Итак, давясь копотью поезда, пусть я стискивал портфель с улучшенной за три месяца рукописью (в прошлый раз мне отказали, но я упорствовал), прежде всего я ехал повидать Чиргина. Жена прекрасно это понимала, но слишком хорошо угадывала моё смятение, чтобы хоть намёком укорить в промедлении: она лишь сокрушалась, я знал, все эти месяцы, без слов догадавшись, что произошло нечто ужасное. Впрочем, так считал я — она же не теряла надежды, я знал, потому что она молилась. Молилась за нас, особенно — за него, «за Георгия».

Моё же сердце придавила вина, и всякий раз, когда я вспоминал о Чиргине, я заглядывал в бездну и трусливо отступал, потому что вместо меня туда рухнул он.

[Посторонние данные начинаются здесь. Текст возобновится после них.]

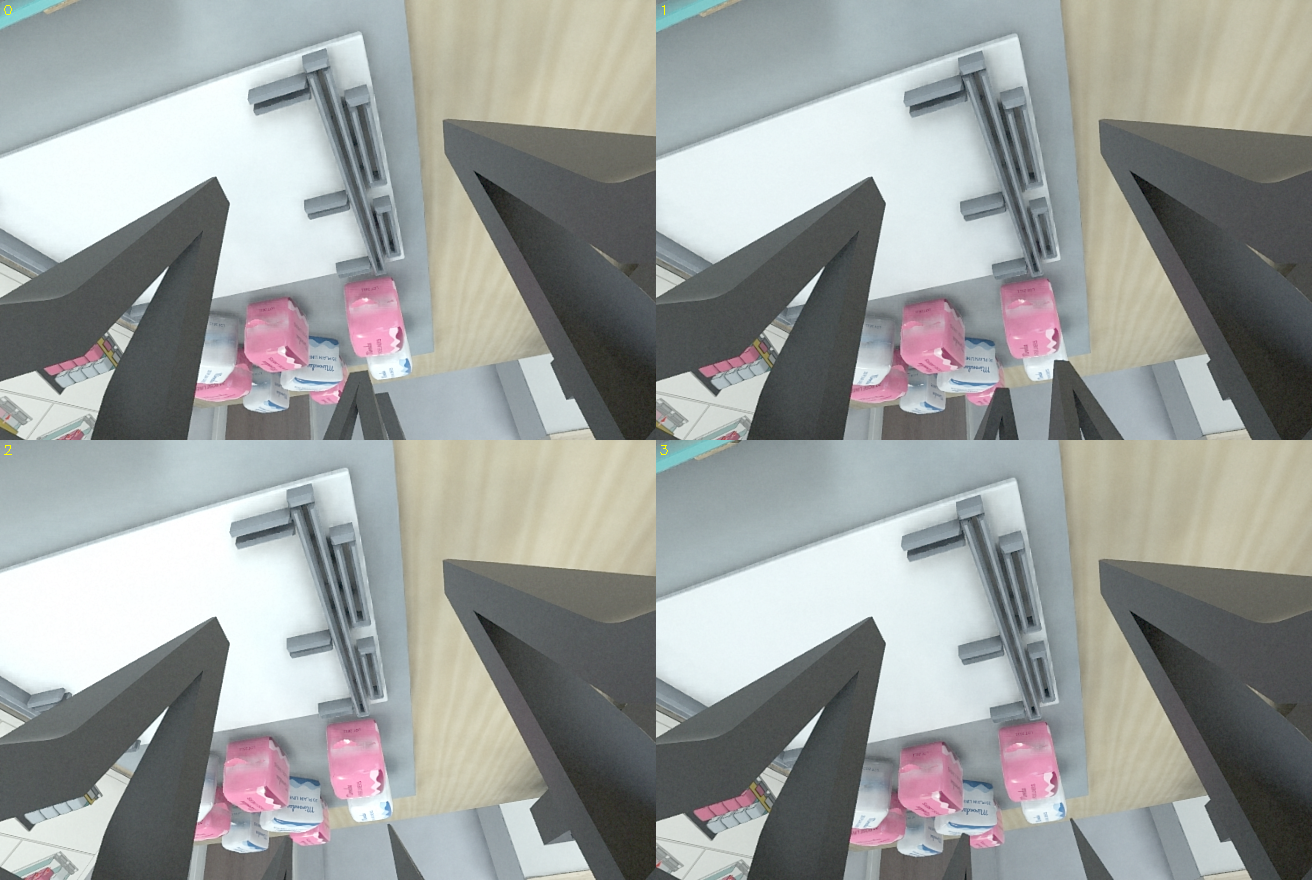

Я, конечно, с тех пор писал ему, но он, разумеется, не отвечал. Он вообще не любил писать — потому что, по правде говоря, выходило у него скверно: с ошибками и неопрятно до такой степени, что слова сливались в единую спутанную нить. Однако Чиргин любил иронизировать по поводу своей образованности: «Я не посещал гимназии, а подставлял голову под степной ветер, слышишь, он гуляет и свистит, как хмельной цыган, и требует больше вина!».

От одного отзвука его голоса я вздрогнул и закрыл глаза. Если бы не молчаливое усердие моей супруги, я бы не решился ехать. Слишком многое упущено. Слишком многое преступлено. Кто я теперь перед ним?

Правда, на Светлой мы с женой поехали к нему, но не застали его, хоть дожидались несколько дней. Тогда-то я укрепился в мысли, что он попросту не желает меня видеть.

Что же, он был в своём праве.

Я тяжело опустил голову на портфель, но сойти на ближайшей же станции мне не дал отблеск солнца в стекле — так же потеплели глаза моей жены, когда я объявил о своём намерении ехать. Не мог же я подвести ещё и её.

Так, заранее раздосадованный, убеждённый в провале, я прибыл в город, которому отдал несколько лет своей жизни, но который так и не сумел полюбить.